Modularity is a feature

Stop me if you know this one. You find a library/framework that does something useful to you. You start using it and then realise it doesn’t work the way you want it in certain scenario or has a missing feature.

What do you do then?

  • Abandon the library and look for alternative that is more “feature rich”?
  • Ask the author to support your scenario/submit a pull request with the feature?

Those two, from my experience, are by far the most common approaches people take when faced with this situation.

There is another way

Surprisingly not many people take the third, most beneficial way, that is swapping part of the library for custom one, that is tailored for your needs.

Now, to be honest this has a prerequisite, that is, the library you’re using must be designed in a modular fashion, so that there are swappable parts. Most popular open source libraries however do a fairly good job at this. What this allows you to do, is to make specific assumptions and optimisations for your specific needs, ones that author of a generic library can never make, therefore having much more robust and targeted solution for your problems. Also being able to simply extend and/or swap parts of the library/framework means you don’t have to wait for a new version or waste time looking for and learning a different one only to discover at some later point that it also doesn’t support some scenario you’ve got.

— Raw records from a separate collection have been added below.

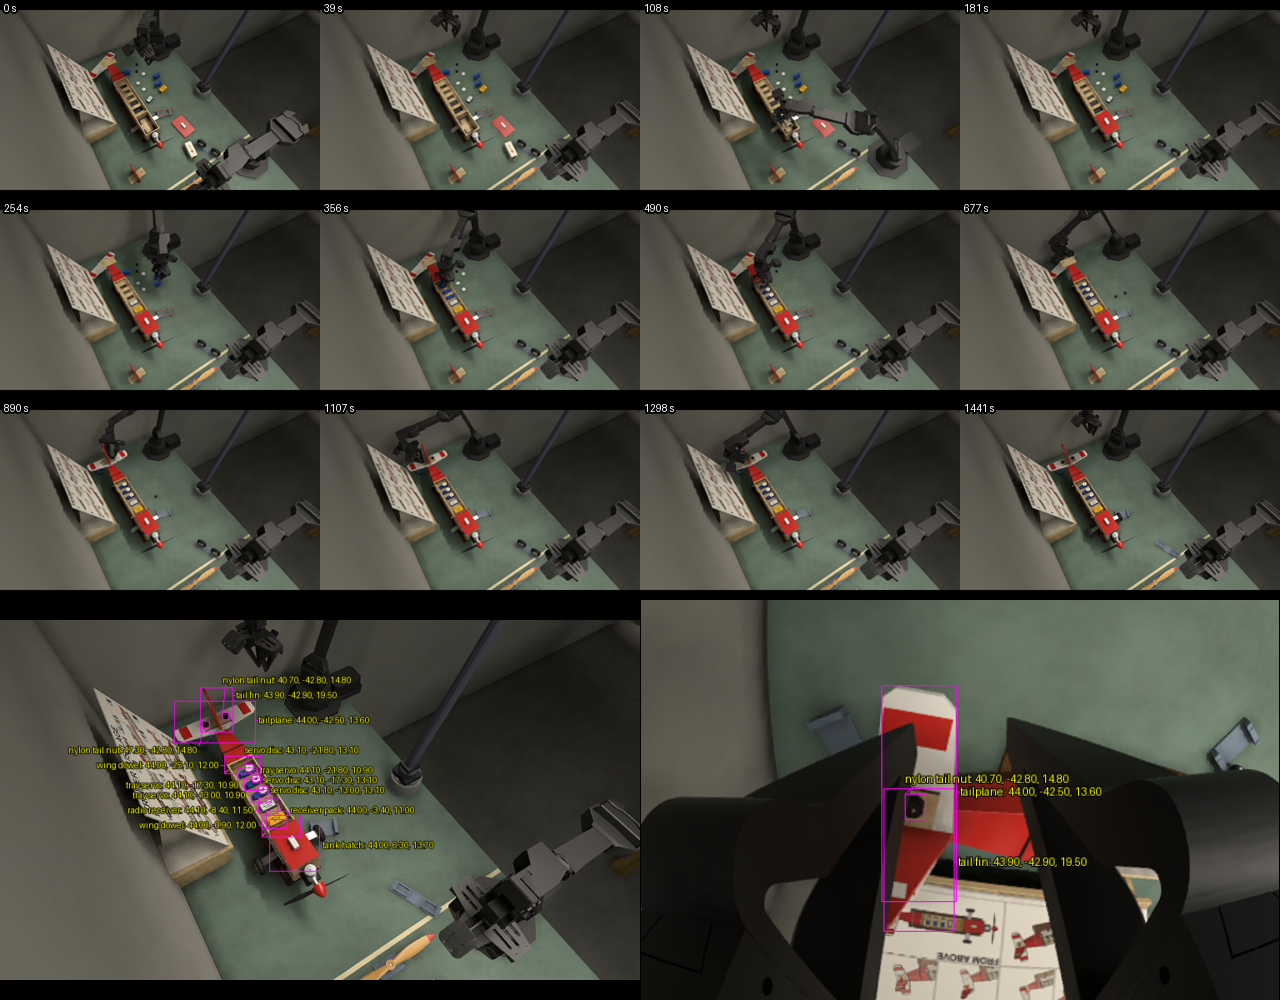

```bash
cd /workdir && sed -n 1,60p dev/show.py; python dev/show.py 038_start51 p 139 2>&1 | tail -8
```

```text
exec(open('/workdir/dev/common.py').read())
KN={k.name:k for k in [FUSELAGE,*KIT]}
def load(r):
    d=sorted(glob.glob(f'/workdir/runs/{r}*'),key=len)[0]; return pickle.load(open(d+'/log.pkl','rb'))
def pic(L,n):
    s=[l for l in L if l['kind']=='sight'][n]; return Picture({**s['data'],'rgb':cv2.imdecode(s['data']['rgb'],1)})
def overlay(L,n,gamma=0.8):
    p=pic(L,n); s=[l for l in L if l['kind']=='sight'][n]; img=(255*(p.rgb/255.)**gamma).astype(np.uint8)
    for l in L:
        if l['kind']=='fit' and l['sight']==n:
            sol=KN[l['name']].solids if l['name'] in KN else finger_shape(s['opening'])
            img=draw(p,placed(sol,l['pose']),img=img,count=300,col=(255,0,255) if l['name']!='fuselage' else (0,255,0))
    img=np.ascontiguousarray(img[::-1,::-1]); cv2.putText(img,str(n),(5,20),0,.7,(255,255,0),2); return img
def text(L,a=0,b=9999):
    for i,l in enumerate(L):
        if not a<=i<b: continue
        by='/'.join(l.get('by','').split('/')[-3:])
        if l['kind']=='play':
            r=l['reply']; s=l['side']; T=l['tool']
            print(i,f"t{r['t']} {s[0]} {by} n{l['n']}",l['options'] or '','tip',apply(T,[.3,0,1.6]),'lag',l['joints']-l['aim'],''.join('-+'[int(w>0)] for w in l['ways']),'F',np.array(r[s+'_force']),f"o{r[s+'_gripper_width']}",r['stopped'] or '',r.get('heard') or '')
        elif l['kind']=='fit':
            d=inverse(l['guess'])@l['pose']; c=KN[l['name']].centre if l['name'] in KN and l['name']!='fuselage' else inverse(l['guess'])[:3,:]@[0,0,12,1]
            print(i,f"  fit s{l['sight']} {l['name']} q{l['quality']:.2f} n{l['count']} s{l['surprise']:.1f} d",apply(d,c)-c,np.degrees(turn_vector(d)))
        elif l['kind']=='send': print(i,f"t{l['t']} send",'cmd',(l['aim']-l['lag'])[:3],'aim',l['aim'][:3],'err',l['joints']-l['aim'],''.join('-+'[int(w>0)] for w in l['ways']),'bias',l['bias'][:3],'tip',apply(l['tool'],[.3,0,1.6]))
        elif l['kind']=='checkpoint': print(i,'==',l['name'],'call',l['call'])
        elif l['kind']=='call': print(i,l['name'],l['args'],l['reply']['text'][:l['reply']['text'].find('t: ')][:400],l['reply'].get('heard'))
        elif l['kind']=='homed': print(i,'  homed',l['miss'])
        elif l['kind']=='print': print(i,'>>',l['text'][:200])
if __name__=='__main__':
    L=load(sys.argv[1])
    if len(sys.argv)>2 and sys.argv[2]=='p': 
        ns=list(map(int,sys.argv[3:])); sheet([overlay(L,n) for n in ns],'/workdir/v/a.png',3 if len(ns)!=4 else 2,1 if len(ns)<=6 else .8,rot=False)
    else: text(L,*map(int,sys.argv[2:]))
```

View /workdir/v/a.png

I did just that today with RavenDB (or more specifically Json.NET library it uses internally). The application I’m working on needs to store object graphs from a third party vendor. Objects that weren’t designed with NoSQL storage in mind (or any storage in mind) and this was causing Json.NET some troubles. Not to bore you with the details, I was able to resolve the problem by swapping DefaultContractResolver with my own implementation that catered for quirks of the model we’re using, and in less than 20 lines of code I achieved something remarkable – I was able to store in RavenDB, with no issues, objects that were never meant to be stored in such a way. And all of that without authors of RavenDB or Json.NET having to do anything.

Consider the alternatives

This brings us to the main point of this post – modularity is a feature. It is one of the most important features of any reusable piece of code. Consider the alternatives. If you don’t allow for swapping parts of your code from generic one-size-fits-most solution to scenario specific variants you’re painting yourself into a corner, in one of two ways.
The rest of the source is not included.